Hanwha Q Cells has sold 33MWdc of solar farms in Panama that the company says were developed without “federal, state, local or corporate incentives”.
The utility-scale projects comprise one portfolio of three PV plants across 81 hectares of idle grazing land in the provinces of Los Santos, Cocle and Hererra. They have been sold to affiliates of Entropy Investment Management, a privately held energy investment and management company headquartered in North Carolina, USA.
Entropy will fund equity while the projects are being constructed. Hanwha began funding the construction earlier this year, following a two-year development period. Hanwha partnered with companies including local developer Renventure and engineering, procurement and construction (EPC) partner SEMI. Meanwhile, Hanwha said it had also worked on developing the plant with the Panamanian environment authority, the transmission company EDEMET and the country’s public service agency ASEP. The plants utilise Hanwha Solar HSL polycrystalline PV modules.
The managing director of Entropy, Tyler Fauerbach, said that the acquisition would make Entropy the “largest operator” of solar power in Panama.
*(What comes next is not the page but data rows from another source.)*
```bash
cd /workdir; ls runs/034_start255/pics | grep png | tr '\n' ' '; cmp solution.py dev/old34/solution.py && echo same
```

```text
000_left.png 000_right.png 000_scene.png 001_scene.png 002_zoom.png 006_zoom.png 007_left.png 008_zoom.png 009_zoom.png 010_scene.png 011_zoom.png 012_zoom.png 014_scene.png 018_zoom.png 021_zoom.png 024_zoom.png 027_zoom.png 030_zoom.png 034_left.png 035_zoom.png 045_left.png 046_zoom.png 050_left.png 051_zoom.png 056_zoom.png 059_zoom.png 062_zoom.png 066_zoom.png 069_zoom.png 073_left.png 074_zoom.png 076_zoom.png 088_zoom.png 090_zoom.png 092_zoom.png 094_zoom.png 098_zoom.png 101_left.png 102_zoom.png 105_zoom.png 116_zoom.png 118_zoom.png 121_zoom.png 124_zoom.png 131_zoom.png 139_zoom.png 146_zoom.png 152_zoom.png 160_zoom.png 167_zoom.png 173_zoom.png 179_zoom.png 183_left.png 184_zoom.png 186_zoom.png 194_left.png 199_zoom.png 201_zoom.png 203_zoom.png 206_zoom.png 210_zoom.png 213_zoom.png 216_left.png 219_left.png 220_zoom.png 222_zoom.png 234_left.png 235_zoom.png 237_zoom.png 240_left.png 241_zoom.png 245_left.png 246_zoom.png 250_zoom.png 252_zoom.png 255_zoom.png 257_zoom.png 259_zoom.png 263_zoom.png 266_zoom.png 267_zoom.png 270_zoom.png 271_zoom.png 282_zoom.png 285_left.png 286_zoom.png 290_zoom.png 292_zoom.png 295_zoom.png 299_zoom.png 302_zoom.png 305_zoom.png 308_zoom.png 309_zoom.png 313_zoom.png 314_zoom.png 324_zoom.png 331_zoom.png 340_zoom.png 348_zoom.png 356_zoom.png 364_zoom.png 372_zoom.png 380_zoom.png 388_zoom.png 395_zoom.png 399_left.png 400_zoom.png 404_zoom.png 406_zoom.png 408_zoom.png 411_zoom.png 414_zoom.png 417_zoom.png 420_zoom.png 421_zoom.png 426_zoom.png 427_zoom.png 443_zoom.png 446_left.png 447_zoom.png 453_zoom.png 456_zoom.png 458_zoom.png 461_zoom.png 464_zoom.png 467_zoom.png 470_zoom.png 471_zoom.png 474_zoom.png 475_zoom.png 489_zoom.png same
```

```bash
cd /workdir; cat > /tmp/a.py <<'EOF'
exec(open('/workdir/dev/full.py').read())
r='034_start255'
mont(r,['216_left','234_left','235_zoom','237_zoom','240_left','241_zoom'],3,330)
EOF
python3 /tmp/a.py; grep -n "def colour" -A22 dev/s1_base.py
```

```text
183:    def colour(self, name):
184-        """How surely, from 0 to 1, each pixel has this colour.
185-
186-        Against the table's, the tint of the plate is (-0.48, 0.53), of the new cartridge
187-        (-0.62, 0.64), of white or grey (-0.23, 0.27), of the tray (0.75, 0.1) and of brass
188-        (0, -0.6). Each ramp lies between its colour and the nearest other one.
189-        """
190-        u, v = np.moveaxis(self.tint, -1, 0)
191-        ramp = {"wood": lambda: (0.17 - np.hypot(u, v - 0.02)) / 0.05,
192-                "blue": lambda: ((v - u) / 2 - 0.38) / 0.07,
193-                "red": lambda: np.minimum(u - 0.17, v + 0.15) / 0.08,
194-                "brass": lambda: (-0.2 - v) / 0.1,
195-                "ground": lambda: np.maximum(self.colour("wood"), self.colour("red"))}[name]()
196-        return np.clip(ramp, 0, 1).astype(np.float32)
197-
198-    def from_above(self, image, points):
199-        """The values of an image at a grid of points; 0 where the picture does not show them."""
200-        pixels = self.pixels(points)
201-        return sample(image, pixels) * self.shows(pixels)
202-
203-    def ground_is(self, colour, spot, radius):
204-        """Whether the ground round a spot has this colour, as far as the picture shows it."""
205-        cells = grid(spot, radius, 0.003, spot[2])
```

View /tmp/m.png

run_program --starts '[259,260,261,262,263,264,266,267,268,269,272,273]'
“These assets will have a significant impact in providing Panama with inexpensive, reliable power and reducePanama's reliance on volatile oil and hydro generation,” Fauerbach said.
Panama only saw its first major PV installation begin construction in 2012 but along with much of the wider Latin American region has seen deployment increase significantly since then. According to the Q2 2015 Latin American PV Playbook from GTM Research, the country ranked third for deployment of PV by megawatts in the second quarter.